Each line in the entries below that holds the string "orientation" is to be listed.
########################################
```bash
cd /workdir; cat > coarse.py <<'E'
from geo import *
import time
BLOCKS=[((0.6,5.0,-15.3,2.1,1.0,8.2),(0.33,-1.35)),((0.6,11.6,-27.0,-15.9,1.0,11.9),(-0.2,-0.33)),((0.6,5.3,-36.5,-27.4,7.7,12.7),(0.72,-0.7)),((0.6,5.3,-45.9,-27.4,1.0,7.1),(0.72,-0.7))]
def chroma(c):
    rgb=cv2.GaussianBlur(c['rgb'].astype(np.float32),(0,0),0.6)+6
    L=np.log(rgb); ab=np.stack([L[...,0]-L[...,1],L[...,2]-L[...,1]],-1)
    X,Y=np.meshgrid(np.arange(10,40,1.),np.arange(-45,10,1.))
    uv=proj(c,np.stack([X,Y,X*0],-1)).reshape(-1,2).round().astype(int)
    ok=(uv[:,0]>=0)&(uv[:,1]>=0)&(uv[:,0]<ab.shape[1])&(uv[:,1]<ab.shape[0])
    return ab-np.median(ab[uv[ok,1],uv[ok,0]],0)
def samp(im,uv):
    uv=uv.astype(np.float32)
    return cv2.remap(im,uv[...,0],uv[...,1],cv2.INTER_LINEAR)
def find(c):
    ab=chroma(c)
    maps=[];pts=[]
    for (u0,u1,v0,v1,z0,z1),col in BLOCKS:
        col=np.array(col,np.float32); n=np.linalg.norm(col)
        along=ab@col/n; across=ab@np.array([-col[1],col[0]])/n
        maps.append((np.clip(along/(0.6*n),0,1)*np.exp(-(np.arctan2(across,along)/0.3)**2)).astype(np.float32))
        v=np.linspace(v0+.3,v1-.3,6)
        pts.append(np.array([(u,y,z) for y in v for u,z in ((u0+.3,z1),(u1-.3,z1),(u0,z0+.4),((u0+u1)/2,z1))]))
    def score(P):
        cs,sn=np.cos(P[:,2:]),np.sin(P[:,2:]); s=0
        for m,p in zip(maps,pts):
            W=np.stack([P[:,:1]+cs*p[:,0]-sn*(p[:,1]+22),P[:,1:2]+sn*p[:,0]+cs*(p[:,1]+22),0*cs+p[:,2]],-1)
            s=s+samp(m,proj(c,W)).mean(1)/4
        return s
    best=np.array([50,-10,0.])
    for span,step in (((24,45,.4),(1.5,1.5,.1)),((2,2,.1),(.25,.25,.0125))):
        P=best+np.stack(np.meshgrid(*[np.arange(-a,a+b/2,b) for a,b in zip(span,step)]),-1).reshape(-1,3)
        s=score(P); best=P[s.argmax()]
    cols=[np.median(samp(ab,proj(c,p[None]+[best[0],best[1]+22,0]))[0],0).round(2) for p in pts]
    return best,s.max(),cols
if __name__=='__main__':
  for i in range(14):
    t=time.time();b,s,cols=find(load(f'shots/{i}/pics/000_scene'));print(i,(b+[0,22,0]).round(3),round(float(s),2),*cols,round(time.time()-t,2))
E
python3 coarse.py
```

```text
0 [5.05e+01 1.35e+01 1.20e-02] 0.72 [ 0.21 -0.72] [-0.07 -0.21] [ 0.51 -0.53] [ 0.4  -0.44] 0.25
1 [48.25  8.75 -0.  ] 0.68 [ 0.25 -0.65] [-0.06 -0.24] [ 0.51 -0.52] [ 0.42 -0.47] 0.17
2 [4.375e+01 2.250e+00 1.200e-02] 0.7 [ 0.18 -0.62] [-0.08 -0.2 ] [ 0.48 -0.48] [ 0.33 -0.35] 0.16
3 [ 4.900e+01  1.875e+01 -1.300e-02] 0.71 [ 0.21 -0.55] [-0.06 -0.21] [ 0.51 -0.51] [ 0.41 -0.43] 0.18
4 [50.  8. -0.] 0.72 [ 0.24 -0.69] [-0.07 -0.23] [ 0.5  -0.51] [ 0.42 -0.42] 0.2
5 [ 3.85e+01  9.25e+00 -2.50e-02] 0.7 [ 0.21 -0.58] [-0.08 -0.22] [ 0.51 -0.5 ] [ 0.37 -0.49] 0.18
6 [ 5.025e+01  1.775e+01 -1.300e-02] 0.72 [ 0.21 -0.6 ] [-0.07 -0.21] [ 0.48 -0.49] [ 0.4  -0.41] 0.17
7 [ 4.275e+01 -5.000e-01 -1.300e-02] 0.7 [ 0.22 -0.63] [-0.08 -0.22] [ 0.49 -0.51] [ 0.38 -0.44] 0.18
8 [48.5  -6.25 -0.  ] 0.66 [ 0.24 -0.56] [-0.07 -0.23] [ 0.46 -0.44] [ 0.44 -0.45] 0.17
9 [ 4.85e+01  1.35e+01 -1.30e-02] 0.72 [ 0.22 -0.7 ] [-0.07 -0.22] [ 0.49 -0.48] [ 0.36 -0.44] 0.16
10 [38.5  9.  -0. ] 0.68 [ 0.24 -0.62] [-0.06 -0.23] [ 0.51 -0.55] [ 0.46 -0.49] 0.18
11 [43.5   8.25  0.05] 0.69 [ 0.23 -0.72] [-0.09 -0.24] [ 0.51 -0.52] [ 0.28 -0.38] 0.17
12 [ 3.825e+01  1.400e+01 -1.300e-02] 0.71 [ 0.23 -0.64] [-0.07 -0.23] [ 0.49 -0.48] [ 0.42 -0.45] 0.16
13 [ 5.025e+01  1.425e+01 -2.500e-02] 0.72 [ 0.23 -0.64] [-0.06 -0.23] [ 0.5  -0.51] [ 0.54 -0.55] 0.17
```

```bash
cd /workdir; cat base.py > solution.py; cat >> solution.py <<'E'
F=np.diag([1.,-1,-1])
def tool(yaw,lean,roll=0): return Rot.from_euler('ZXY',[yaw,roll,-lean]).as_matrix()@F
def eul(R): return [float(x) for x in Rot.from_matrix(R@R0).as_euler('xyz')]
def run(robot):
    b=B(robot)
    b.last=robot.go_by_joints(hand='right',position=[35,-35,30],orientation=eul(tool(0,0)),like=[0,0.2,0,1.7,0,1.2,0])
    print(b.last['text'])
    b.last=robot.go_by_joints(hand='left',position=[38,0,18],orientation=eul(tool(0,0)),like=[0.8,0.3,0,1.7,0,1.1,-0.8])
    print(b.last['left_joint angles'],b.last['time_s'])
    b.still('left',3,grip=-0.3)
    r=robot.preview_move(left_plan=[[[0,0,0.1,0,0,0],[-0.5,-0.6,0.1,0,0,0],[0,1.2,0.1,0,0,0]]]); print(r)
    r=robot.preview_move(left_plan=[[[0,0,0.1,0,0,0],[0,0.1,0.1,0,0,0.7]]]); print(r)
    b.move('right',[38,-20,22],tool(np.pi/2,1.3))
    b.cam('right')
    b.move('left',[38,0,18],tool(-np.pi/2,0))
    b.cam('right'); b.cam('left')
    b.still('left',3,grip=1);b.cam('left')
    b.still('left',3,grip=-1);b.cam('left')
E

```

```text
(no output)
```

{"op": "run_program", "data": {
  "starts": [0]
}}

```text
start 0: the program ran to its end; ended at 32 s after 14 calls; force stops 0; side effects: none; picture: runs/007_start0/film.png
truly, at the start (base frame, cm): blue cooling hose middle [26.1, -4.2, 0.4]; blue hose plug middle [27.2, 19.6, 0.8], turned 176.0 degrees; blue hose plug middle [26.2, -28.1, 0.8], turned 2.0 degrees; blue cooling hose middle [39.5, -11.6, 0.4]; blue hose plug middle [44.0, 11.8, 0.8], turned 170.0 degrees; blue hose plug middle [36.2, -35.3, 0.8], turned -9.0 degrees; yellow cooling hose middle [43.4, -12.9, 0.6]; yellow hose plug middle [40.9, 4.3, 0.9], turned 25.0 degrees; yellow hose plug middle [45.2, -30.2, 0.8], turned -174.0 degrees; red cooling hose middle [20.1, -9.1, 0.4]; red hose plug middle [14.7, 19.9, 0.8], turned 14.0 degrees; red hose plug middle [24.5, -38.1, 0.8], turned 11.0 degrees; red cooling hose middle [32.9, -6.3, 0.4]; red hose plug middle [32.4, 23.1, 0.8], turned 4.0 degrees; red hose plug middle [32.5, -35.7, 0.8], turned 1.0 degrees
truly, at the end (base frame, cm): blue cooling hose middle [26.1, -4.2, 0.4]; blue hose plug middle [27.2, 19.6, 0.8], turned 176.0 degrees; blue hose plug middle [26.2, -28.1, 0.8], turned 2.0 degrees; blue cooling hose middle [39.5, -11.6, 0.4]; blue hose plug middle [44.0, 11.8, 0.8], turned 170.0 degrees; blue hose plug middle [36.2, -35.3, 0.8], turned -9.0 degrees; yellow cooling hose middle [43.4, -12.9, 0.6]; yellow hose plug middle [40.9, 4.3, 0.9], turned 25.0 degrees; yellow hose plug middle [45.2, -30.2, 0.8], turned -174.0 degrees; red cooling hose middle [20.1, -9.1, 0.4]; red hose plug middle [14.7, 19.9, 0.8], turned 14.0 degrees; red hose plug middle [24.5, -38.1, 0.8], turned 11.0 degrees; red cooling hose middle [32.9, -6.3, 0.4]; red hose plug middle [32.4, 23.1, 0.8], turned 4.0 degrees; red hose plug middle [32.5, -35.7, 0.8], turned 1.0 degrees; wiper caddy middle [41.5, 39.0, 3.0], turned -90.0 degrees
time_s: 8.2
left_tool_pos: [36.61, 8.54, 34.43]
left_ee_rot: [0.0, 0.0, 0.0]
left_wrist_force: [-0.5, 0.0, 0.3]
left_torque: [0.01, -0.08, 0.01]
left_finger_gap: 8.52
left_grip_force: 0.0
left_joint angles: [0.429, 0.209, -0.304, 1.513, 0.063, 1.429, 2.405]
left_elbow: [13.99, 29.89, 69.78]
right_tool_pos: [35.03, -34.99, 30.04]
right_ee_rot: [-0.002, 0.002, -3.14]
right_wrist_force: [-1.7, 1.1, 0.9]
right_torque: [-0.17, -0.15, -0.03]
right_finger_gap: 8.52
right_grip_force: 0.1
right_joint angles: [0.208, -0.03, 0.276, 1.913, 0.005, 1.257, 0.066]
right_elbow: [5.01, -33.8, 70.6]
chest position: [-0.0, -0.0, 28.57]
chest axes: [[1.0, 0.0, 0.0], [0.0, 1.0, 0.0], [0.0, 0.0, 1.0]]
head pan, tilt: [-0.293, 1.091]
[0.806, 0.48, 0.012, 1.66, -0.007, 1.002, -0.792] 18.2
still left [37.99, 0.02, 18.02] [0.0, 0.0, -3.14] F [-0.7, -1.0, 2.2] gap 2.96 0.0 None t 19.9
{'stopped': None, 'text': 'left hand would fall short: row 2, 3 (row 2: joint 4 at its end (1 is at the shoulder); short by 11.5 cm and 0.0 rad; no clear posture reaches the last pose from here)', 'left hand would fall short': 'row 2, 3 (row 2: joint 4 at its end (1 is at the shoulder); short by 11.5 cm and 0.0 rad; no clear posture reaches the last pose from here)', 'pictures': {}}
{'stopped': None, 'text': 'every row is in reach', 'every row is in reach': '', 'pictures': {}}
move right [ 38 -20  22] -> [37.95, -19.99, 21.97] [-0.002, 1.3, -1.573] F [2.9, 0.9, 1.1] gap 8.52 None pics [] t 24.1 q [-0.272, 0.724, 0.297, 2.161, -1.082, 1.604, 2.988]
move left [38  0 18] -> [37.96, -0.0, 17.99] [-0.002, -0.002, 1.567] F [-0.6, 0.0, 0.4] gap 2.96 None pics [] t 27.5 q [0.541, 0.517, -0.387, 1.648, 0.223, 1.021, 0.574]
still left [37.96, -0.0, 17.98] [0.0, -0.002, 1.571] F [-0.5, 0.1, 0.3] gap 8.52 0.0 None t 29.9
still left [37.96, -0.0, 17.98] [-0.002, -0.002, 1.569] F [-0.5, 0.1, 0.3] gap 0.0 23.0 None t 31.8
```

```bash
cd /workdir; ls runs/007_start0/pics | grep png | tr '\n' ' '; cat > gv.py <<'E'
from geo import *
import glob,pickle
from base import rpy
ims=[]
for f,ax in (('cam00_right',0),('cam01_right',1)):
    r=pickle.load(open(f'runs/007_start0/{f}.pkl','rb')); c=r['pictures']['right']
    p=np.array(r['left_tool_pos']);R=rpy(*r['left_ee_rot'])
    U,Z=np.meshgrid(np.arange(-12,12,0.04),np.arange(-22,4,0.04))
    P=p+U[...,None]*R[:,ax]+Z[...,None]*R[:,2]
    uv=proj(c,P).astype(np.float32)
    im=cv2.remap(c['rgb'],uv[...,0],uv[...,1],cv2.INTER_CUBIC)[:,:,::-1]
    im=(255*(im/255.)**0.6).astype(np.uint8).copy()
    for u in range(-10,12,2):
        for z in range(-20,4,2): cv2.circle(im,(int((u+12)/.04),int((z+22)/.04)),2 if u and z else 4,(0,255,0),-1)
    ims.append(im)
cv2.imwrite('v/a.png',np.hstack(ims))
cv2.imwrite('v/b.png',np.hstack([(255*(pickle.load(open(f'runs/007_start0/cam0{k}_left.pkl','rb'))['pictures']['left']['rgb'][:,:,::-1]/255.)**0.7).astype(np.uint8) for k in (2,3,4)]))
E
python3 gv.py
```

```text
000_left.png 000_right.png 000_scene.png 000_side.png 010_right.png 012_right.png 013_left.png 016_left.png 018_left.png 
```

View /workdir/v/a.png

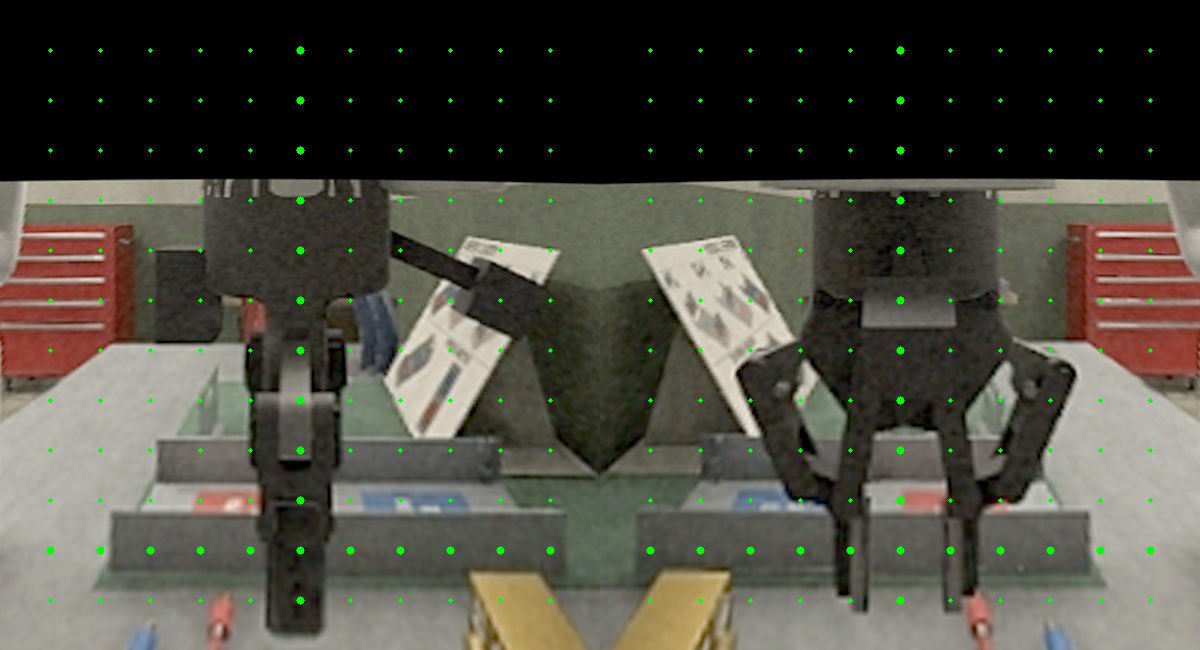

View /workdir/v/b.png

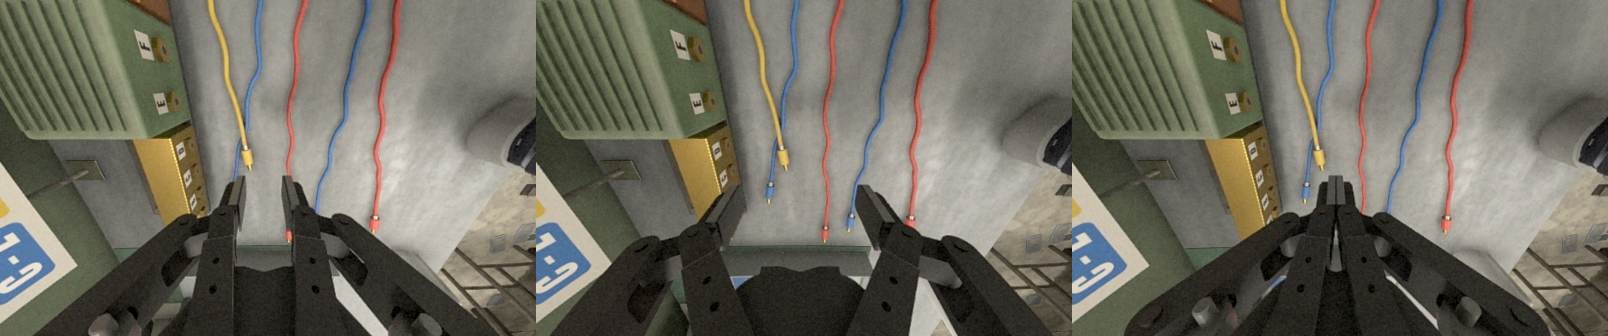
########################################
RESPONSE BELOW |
    b.last=robot.go_by_joints(hand='right',position=[35,-35,30],orientation=eul(tool(0,0)),like=[0,0.2,0,1.7,0,1.2,0])
    b.last=robot.go_by_joints(hand='left',position=[38,0,18],orientation=eul(tool(0,0)),like=[0.8,0.3,0,1.7,0,1.1,-0.8])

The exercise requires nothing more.